Drayson Racing to Make Le Mans Premiere from 9th on LM GT2 Grid with Aston Martin and All-British Line-up
LE MANS, FRANCE- Drayson Racing is set to make its premier in the 24 Hours of Le Mans from the ninth position of the LM GT2 grid. In the process, the No. 87 Drayson Racing Aston Martin Vantage GT2 will make a dream come true for the all-British driving team of Paul Drayson (London/Gloucestershire, UK), Jonny Cocker (Guisborough, Yorks, UK) and Marino Franchitti (London/Edinburgh, UK). Cocker, the young, sports car prodigy, set the ninth-quickest lap of the class with a time of four minutes, 6.482 seconds around the 13.629 Km/8.468 mile-long Circuit de la Sarthe. It was Cocker's first qualifying attempt on the track.
Cocker's fastest lap came at the start of the second of two, two hour sessions. He pulled the entry of the Official Partner Team of Aston Martin Racing (AMR) from the garage moments after 22:00 and turned the best lap on the first of his two "flying" laps. After a week of rain, including Wednesday's first six-hour practice session, the track had begun to improve in grip. Furthermore, the team and drivers had begun to find the secrets of campaigning a car on the world's most famous sports car course. Drayson and Cocker are both "rookies" at Le Mans getting their first taste of the full circuit only yesterday. Franchitti has a single start here in 2005.
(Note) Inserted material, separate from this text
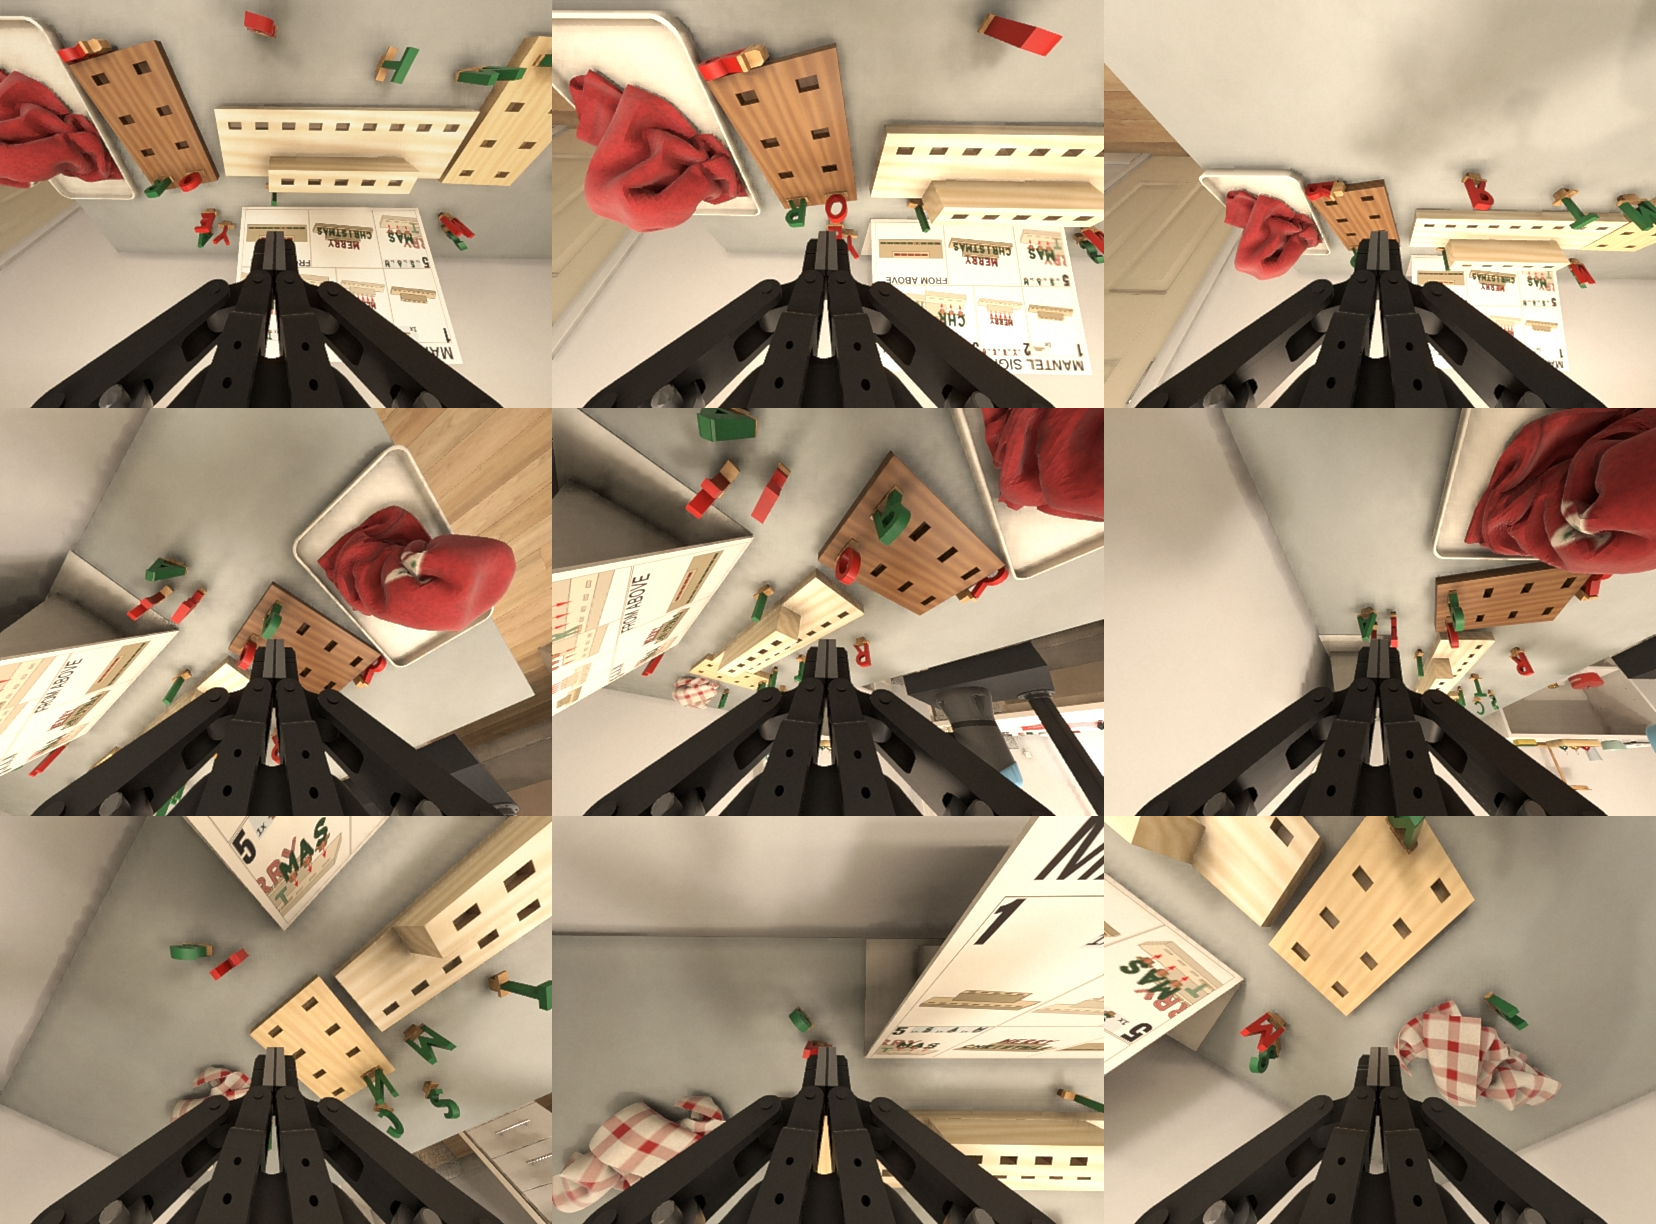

Most impressive about Cocker's lap was that it came only an hour after a harrowing episode that very likely would have sidelined even a seasoned-pro. In the first two hour session, which had its start delayed, Cocker set the quickest time in the V8-powered Aston Martin. He lapped at 4:10.048. The time was 12th quickest of the 17 cars entered in class. The session ended with a heart-stopping moment for all in Drayson Racing coveralls when Cocker reported that the throttle had stuck wide-open entering the Mulsanne Corner. The Mulsanne Corner, one of the two slowest turns on the track, comes at the end of the long, legendary and blindingly quick Mulsanne Straight. Cocker kept his head about him as only a veteran could be expected to do and brought the car to a safe stop, undamaged. Unfazed, he re-started the car and continued to pit lane where the crew quickly diagnosed the issue.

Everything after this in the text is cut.